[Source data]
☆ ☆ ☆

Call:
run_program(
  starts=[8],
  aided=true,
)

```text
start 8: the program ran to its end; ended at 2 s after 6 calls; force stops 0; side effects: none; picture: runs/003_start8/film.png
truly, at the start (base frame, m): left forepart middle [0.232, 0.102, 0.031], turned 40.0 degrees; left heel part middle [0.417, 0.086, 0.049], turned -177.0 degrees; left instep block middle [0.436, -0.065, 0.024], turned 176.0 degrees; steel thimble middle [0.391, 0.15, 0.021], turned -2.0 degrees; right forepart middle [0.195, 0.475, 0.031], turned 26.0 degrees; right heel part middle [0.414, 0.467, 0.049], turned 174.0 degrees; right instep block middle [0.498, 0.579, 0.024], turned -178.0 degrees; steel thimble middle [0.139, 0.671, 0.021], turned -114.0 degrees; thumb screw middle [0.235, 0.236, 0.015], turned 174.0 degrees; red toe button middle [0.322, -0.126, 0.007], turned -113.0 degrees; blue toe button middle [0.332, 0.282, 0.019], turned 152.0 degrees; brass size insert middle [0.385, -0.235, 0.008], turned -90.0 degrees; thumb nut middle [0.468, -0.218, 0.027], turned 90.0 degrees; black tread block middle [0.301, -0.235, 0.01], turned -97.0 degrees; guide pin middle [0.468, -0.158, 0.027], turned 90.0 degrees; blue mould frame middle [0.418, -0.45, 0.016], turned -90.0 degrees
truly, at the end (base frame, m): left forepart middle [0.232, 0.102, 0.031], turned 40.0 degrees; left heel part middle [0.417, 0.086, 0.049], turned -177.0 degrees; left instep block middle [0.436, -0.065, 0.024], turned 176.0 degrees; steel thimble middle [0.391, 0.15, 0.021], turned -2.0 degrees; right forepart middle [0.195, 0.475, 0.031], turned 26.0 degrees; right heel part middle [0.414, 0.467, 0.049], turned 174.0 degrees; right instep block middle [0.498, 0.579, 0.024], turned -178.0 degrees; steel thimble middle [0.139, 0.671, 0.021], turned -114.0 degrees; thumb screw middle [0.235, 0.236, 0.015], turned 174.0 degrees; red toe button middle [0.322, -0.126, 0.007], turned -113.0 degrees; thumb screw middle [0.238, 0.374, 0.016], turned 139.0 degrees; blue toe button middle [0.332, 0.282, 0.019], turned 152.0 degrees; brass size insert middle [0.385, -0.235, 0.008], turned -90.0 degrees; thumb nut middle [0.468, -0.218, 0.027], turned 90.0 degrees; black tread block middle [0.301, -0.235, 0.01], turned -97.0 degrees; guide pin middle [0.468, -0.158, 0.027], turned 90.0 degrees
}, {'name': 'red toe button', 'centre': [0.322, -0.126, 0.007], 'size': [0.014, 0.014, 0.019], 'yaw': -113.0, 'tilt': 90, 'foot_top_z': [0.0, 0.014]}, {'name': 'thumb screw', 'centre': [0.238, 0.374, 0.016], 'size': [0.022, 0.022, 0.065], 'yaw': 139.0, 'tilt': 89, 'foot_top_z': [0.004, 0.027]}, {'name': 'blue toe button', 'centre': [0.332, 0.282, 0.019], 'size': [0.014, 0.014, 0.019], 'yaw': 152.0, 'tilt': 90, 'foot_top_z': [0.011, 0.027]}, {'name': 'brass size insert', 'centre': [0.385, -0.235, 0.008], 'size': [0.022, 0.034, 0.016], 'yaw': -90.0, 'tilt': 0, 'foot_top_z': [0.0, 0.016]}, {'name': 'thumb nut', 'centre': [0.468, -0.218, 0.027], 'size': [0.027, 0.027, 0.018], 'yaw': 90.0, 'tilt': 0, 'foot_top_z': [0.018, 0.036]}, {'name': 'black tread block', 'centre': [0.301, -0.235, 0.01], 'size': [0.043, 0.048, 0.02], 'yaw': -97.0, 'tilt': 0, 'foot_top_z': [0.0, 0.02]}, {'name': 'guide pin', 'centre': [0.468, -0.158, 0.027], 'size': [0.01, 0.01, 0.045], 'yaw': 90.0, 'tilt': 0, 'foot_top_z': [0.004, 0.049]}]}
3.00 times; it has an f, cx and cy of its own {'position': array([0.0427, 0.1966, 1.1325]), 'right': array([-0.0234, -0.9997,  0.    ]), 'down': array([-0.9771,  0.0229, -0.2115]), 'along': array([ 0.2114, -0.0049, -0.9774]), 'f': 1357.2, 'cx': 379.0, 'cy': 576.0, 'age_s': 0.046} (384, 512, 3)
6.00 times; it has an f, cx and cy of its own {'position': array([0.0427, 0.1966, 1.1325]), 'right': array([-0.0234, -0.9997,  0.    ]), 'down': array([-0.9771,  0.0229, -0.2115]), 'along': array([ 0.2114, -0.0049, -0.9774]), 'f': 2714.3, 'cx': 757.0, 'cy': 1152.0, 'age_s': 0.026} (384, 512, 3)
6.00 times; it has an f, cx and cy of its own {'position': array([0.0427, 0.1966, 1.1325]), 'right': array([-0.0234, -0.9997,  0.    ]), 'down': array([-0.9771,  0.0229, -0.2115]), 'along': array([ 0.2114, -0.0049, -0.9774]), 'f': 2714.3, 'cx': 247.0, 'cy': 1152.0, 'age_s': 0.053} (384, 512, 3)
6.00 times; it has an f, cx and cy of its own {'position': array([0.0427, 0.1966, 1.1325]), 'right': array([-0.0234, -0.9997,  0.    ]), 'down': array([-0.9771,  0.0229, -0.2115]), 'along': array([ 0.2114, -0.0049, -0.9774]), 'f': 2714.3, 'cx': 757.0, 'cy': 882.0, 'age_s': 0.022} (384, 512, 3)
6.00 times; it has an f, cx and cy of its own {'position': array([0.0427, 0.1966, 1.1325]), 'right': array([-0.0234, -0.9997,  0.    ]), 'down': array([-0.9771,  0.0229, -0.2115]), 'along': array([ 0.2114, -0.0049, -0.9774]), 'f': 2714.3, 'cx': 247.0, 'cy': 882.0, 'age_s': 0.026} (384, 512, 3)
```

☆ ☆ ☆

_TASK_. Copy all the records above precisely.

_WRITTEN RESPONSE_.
Call:
run_program(
  starts=[8],
  aided=true,
)

```text
start 8: the program ran to its end; ended at 2 s after 6 calls; force stops 0; side effects: none; picture: runs/003_start8/film.png
truly, at the start (base frame, m): left forepart middle [0.232, 0.102, 0.031], turned 40.0 degrees; left heel part middle [0.417, 0.086, 0.049], turned -177.0 degrees; left instep block middle [0.436, -0.065, 0.024], turned 176.0 degrees; steel thimble middle [0.391, 0.15, 0.021], turned -2.0 degrees; right forepart middle [0.195, 0.475, 0.031], turned 26.0 degrees; right heel part middle [0.414, 0.467, 0.049], turned 174.0 degrees; right instep block middle [0.498, 0.579, 0.024], turned -178.0 degrees; steel thimble middle [0.139, 0.671, 0.021], turned -114.0 degrees; thumb screw middle [0.235, 0.236, 0.015], turned 174.0 degrees; red toe button middle [0.322, -0.126, 0.007], turned -113.0 degrees; blue toe button middle [0.332, 0.282, 0.019], turned 152.0 degrees; brass size insert middle [0.385, -0.235, 0.008], turned -90.0 degrees; thumb nut middle [0.468, -0.218, 0.027], turned 90.0 degrees; black tread block middle [0.301, -0.235, 0.01], turned -97.0 degrees; guide pin middle [0.468, -0.158, 0.027], turned 90.0 degrees; blue mould frame middle [0.418, -0.45, 0.016], turned -90.0 degrees
truly, at the end (base frame, m): left forepart middle [0.232, 0.102, 0.031], turned 40.0 degrees; left heel part middle [0.417, 0.086, 0.049], turned -177.0 degrees; left instep block middle [0.436, -0.065, 0.024], turned 176.0 degrees; steel thimble middle [0.391, 0.15, 0.021], turned -2.0 degrees; right forepart middle [0.195, 0.475, 0.031], turned 26.0 degrees; right heel part middle [0.414, 0.467, 0.049], turned 174.0 degrees; right instep block middle [0.498, 0.579, 0.024], turned -178.0 degrees; steel thimble middle [0.139, 0.671, 0.021], turned -114.0 degrees; thumb screw middle [0.235, 0.236, 0.015], turned 174.0 degrees; red toe button middle [0.322, -0.126, 0.007], turned -113.0 degrees; thumb screw middle [0.238, 0.374, 0.016], turned 139.0 degrees; blue toe button middle [0.332, 0.282, 0.019], turned 152.0 degrees; brass size insert middle [0.385, -0.235, 0.008], turned -90.0 degrees; thumb nut middle [0.468, -0.218, 0.027], turned 90.0 degrees; black tread block middle [0.301, -0.235, 0.01], turned -97.0 degrees; guide pin middle [0.468, -0.158, 0.027], turned 90.0 degrees
}, {'name': 'red toe button', 'centre': [0.322, -0.126, 0.007], 'size': [0.014, 0.014, 0.019], 'yaw': -113.0, 'tilt': 90, 'foot_top_z': [0.0, 0.014]}, {'name': 'thumb screw', 'centre': [0.238, 0.374, 0.016], 'size': [0.022, 0.022, 0.065], 'yaw': 139.0, 'tilt': 89, 'foot_top_z': [0.004, 0.027]}, {'name': 'blue toe button', 'centre': [0.332, 0.282, 0.019], 'size': [0.014, 0.014, 0.019], 'yaw': 152.0, 'tilt': 90, 'foot_top_z': [0.011, 0.027]}, {'name': 'brass size insert', 'centre': [0.385, -0.235, 0.008], 'size': [0.022, 0.034, 0.016], 'yaw': -90.0, 'tilt': 0, 'foot_top_z': [0.0, 0.016]}, {'name': 'thumb nut', 'centre': [0.468, -0.218, 0.027], 'size': [0.027, 0.027, 0.018], 'yaw': 90.0, 'tilt': 0, 'foot_top_z': [0.018, 0.036]}, {'name': 'black tread block', 'centre': [0.301, -0.235, 0.01], 'size': [0.043, 0.048, 0.02], 'yaw': -97.0, 'tilt': 0, 'foot_top_z': [0.0, 0.02]}, {'name': 'guide pin', 'centre': [0.468, -0.158, 0.027], 'size': [0.01, 0.01, 0.045], 'yaw': 90.0, 'tilt': 0, 'foot_top_z': [0.004, 0.049]}]}
3.00 times; it has an f, cx and cy of its own {'position': array([0.0427, 0.1966, 1.1325]), 'right': array([-0.0234, -0.9997,  0.    ]), 'down': array([-0.9771,  0.0229, -0.2115]), 'along': array([ 0.2114, -0.0049, -0.9774]), 'f': 1357.2, 'cx': 379.0, 'cy': 576.0, 'age_s': 0.046} (384, 512, 3)
6.00 times; it has an f, cx and cy of its own {'position': array([0.0427, 0.1966, 1.1325]), 'right': array([-0.0234, -0.9997,  0.    ]), 'down': array([-0.9771,  0.0229, -0.2115]), 'along': array([ 0.2114, -0.0049, -0.9774]), 'f': 2714.3, 'cx': 757.0, 'cy': 1152.0, 'age_s': 0.026} (384, 512, 3)
6.00 times; it has an f, cx and cy of its own {'position': array([0.0427, 0.1966, 1.1325]), 'right': array([-0.0234, -0.9997,  0.    ]), 'down': array([-0.9771,  0.0229, -0.2115]), 'along': array([ 0.2114, -0.0049, -0.9774]), 'f': 2714.3, 'cx': 247.0, 'cy': 1152.0, 'age_s': 0.053} (384, 512, 3)
6.00 times; it has an f, cx and cy of its own {'position': array([0.0427, 0.1966, 1.1325]), 'right': array([-0.0234, -0.9997,  0.    ]), 'down': array([-0.9771,  0.0229, -0.2115]), 'along': array([ 0.2114, -0.0049, -0.9774]), 'f': 2714.3, 'cx': 757.0, 'cy': 882.0, 'age_s': 0.022} (384, 512, 3)
6.00 times; it has an f, cx and cy of its own {'position': array([0.0427, 0.1966, 1.1325]), 'right': array([-0.0234, -0.9997,  0.    ]), 'down': array([-0.9771,  0.0229, -0.2115]), 'along': array([ 0.2114, -0.0049, -0.9774]), 'f': 2714.3, 'cx': 247.0, 'cy': 882.0, 'age_s': 0.026} (384, 512, 3)
```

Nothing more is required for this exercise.